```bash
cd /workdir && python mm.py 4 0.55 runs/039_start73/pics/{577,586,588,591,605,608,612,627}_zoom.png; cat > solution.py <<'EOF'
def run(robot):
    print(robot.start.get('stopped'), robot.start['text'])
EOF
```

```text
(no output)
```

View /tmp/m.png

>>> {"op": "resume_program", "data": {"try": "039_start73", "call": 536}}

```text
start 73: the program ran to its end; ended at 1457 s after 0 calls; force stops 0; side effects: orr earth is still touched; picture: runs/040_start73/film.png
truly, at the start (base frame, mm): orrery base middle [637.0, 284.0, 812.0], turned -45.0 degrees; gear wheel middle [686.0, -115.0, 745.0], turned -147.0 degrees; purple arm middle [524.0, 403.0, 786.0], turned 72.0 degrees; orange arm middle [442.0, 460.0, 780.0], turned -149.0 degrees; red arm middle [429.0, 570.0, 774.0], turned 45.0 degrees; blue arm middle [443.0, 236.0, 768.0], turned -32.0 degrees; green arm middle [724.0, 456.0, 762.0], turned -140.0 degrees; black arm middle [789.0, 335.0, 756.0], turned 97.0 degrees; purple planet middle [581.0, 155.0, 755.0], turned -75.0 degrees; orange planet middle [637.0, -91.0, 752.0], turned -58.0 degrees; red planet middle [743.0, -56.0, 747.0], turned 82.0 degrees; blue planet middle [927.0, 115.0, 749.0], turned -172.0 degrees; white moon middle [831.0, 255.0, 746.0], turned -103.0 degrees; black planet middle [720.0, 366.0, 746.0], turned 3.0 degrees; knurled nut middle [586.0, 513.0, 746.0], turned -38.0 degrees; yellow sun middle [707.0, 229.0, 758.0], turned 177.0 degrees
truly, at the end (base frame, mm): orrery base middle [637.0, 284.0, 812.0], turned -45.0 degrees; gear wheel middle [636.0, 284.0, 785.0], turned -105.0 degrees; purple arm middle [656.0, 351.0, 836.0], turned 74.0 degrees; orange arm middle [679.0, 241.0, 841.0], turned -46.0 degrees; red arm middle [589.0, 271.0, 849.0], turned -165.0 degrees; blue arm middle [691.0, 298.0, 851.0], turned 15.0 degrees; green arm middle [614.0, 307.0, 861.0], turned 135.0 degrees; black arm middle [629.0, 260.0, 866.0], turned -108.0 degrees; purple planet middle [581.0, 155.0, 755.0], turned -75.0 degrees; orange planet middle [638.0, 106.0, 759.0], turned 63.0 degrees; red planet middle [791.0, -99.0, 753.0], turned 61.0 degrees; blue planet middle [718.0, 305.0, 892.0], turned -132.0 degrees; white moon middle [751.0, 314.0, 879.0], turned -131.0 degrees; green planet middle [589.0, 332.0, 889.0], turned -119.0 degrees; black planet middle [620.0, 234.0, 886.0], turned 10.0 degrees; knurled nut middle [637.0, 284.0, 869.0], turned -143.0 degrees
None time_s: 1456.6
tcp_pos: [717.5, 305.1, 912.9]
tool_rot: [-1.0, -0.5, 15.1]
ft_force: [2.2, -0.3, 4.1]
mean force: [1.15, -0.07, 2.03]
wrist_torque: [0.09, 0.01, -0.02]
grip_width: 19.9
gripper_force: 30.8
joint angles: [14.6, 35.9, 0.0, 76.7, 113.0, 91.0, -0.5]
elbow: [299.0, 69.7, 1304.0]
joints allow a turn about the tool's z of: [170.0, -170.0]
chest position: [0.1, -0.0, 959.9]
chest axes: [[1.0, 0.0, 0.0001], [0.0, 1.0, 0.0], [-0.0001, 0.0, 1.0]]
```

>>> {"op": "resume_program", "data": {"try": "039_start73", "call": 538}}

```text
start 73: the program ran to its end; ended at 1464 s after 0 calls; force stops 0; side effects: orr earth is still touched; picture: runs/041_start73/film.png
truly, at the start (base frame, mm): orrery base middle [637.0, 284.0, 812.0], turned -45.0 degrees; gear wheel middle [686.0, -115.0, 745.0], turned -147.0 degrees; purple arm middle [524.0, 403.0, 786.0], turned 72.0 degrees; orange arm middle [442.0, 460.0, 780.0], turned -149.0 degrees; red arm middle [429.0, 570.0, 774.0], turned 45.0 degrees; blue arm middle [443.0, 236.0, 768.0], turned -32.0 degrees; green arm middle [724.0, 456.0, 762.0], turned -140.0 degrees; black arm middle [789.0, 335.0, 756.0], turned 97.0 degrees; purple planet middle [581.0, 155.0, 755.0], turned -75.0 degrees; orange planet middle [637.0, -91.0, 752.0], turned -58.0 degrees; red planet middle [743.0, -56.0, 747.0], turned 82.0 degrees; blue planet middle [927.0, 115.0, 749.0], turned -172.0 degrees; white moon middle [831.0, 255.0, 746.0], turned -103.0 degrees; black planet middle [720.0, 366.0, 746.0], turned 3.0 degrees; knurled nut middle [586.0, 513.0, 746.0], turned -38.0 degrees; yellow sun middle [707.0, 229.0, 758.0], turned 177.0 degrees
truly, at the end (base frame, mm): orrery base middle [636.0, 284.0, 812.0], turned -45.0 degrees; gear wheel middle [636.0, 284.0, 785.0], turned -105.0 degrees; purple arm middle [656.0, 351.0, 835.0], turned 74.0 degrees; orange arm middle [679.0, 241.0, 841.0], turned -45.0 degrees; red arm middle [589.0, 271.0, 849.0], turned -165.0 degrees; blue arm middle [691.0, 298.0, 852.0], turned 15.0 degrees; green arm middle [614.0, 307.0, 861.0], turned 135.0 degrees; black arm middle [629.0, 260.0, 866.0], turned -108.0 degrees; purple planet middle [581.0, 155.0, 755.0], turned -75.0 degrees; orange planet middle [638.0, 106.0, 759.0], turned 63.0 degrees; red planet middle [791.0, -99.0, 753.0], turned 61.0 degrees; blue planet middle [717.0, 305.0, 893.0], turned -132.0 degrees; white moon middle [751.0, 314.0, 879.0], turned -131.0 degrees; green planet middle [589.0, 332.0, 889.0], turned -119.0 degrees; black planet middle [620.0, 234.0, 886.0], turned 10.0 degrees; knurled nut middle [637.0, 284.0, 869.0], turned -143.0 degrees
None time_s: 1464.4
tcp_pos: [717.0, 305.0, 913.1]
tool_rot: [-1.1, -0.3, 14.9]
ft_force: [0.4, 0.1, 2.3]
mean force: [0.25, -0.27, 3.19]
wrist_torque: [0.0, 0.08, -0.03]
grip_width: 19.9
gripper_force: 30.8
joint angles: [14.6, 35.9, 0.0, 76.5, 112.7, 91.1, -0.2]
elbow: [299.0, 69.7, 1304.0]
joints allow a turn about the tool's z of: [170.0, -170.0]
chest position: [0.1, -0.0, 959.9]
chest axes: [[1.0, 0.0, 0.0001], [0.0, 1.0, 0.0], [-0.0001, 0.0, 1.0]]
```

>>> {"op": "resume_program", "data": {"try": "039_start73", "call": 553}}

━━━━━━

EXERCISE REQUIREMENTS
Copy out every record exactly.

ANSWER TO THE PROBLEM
```bash
cd /workdir && python mm.py 4 0.55 runs/039_start73/pics/{577,586,588,591,605,608,612,627}_zoom.png; cat > solution.py <<'EOF'
def run(robot):
    print(robot.start.get('stopped'), robot.start['text'])
EOF
```

```text
(no output)
```

View /tmp/m.png

>>> {"op": "resume_program", "data": {"try": "039_start73", "call": 536}}

```text
start 73: the program ran to its end; ended at 1457 s after 0 calls; force stops 0; side effects: orr earth is still touched; picture: runs/040_start73/film.png
truly, at the start (base frame, mm): orrery base middle [637.0, 284.0, 812.0], turned -45.0 degrees; gear wheel middle [686.0, -115.0, 745.0], turned -147.0 degrees; purple arm middle [524.0, 403.0, 786.0], turned 72.0 degrees; orange arm middle [442.0, 460.0, 780.0], turned -149.0 degrees; red arm middle [429.0, 570.0, 774.0], turned 45.0 degrees; blue arm middle [443.0, 236.0, 768.0], turned -32.0 degrees; green arm middle [724.0, 456.0, 762.0], turned -140.0 degrees; black arm middle [789.0, 335.0, 756.0], turned 97.0 degrees; purple planet middle [581.0, 155.0, 755.0], turned -75.0 degrees; orange planet middle [637.0, -91.0, 752.0], turned -58.0 degrees; red planet middle [743.0, -56.0, 747.0], turned 82.0 degrees; blue planet middle [927.0, 115.0, 749.0], turned -172.0 degrees; white moon middle [831.0, 255.0, 746.0], turned -103.0 degrees; black planet middle [720.0, 366.0, 746.0], turned 3.0 degrees; knurled nut middle [586.0, 513.0, 746.0], turned -38.0 degrees; yellow sun middle [707.0, 229.0, 758.0], turned 177.0 degrees
truly, at the end (base frame, mm): orrery base middle [637.0, 284.0, 812.0], turned -45.0 degrees; gear wheel middle [636.0, 284.0, 785.0], turned -105.0 degrees; purple arm middle [656.0, 351.0, 836.0], turned 74.0 degrees; orange arm middle [679.0, 241.0, 841.0], turned -46.0 degrees; red arm middle [589.0, 271.0, 849.0], turned -165.0 degrees; blue arm middle [691.0, 298.0, 851.0], turned 15.0 degrees; green arm middle [614.0, 307.0, 861.0], turned 135.0 degrees; black arm middle [629.0, 260.0, 866.0], turned -108.0 degrees; purple planet middle [581.0, 155.0, 755.0], turned -75.0 degrees; orange planet middle [638.0, 106.0, 759.0], turned 63.0 degrees; red planet middle [791.0, -99.0, 753.0], turned 61.0 degrees; blue planet middle [718.0, 305.0, 892.0], turned -132.0 degrees; white moon middle [751.0, 314.0, 879.0], turned -131.0 degrees; green planet middle [589.0, 332.0, 889.0], turned -119.0 degrees; black planet middle [620.0, 234.0, 886.0], turned 10.0 degrees; knurled nut middle [637.0, 284.0, 869.0], turned -143.0 degrees
None time_s: 1456.6
tcp_pos: [717.5, 305.1, 912.9]
tool_rot: [-1.0, -0.5, 15.1]
ft_force: [2.2, -0.3, 4.1]
mean force: [1.15, -0.07, 2.03]
wrist_torque: [0.09, 0.01, -0.02]
grip_width: 19.9
gripper_force: 30.8
joint angles: [14.6, 35.9, 0.0, 76.7, 113.0, 91.0, -0.5]
elbow: [299.0, 69.7, 1304.0]
joints allow a turn about the tool's z of: [170.0, -170.0]
chest position: [0.1, -0.0, 959.9]
chest axes: [[1.0, 0.0, 0.0001], [0.0, 1.0, 0.0], [-0.0001, 0.0, 1.0]]
```

>>> {"op": "resume_program", "data": {"try": "039_start73", "call": 538}}

```text
start 73: the program ran to its end; ended at 1464 s after 0 calls; force stops 0; side effects: orr earth is still touched; picture: runs/041_start73/film.png
truly, at the start (base frame, mm): orrery base middle [637.0, 284.0, 812.0], turned -45.0 degrees; gear wheel middle [686.0, -115.0, 745.0], turned -147.0 degrees; purple arm middle [524.0, 403.0, 786.0], turned 72.0 degrees; orange arm middle [442.0, 460.0, 780.0], turned -149.0 degrees; red arm middle [429.0, 570.0, 774.0], turned 45.0 degrees; blue arm middle [443.0, 236.0, 768.0], turned -32.0 degrees; green arm middle [724.0, 456.0, 762.0], turned -140.0 degrees; black arm middle [789.0, 335.0, 756.0], turned 97.0 degrees; purple planet middle [581.0, 155.0, 755.0], turned -75.0 degrees; orange planet middle [637.0, -91.0, 752.0], turned -58.0 degrees; red planet middle [743.0, -56.0, 747.0], turned 82.0 degrees; blue planet middle [927.0, 115.0, 749.0], turned -172.0 degrees; white moon middle [831.0, 255.0, 746.0], turned -103.0 degrees; black planet middle [720.0, 366.0, 746.0], turned 3.0 degrees; knurled nut middle [586.0, 513.0, 746.0], turned -38.0 degrees; yellow sun middle [707.0, 229.0, 758.0], turned 177.0 degrees
truly, at the end (base frame, mm): orrery base middle [636.0, 284.0, 812.0], turned -45.0 degrees; gear wheel middle [636.0, 284.0, 785.0], turned -105.0 degrees; purple arm middle [656.0, 351.0, 835.0], turned 74.0 degrees; orange arm middle [679.0, 241.0, 841.0], turned -45.0 degrees; red arm middle [589.0, 271.0, 849.0], turned -165.0 degrees; blue arm middle [691.0, 298.0, 852.0], turned 15.0 degrees; green arm middle [614.0, 307.0, 861.0], turned 135.0 degrees; black arm middle [629.0, 260.0, 866.0], turned -108.0 degrees; purple planet middle [581.0, 155.0, 755.0], turned -75.0 degrees; orange planet middle [638.0, 106.0, 759.0], turned 63.0 degrees; red planet middle [791.0, -99.0, 753.0], turned 61.0 degrees; blue planet middle [717.0, 305.0, 893.0], turned -132.0 degrees; white moon middle [751.0, 314.0, 879.0], turned -131.0 degrees; green planet middle [589.0, 332.0, 889.0], turned -119.0 degrees; black planet middle [620.0, 234.0, 886.0], turned 10.0 degrees; knurled nut middle [637.0, 284.0, 869.0], turned -143.0 degrees
None time_s: 1464.4
tcp_pos: [717.0, 305.0, 913.1]
tool_rot: [-1.1, -0.3, 14.9]
ft_force: [0.4, 0.1, 2.3]
mean force: [0.25, -0.27, 3.19]
wrist_torque: [0.0, 0.08, -0.03]
grip_width: 19.9
gripper_force: 30.8
joint angles: [14.6, 35.9, 0.0, 76.5, 112.7, 91.1, -0.2]
elbow: [299.0, 69.7, 1304.0]
joints allow a turn about the tool's z of: [170.0, -170.0]
chest position: [0.1, -0.0, 959.9]
chest axes: [[1.0, 0.0, 0.0001], [0.0, 1.0, 0.0], [-0.0001, 0.0, 1.0]]
```

>>> {"op": "resume_program", "data": {"try": "039_start73", "call": 553}}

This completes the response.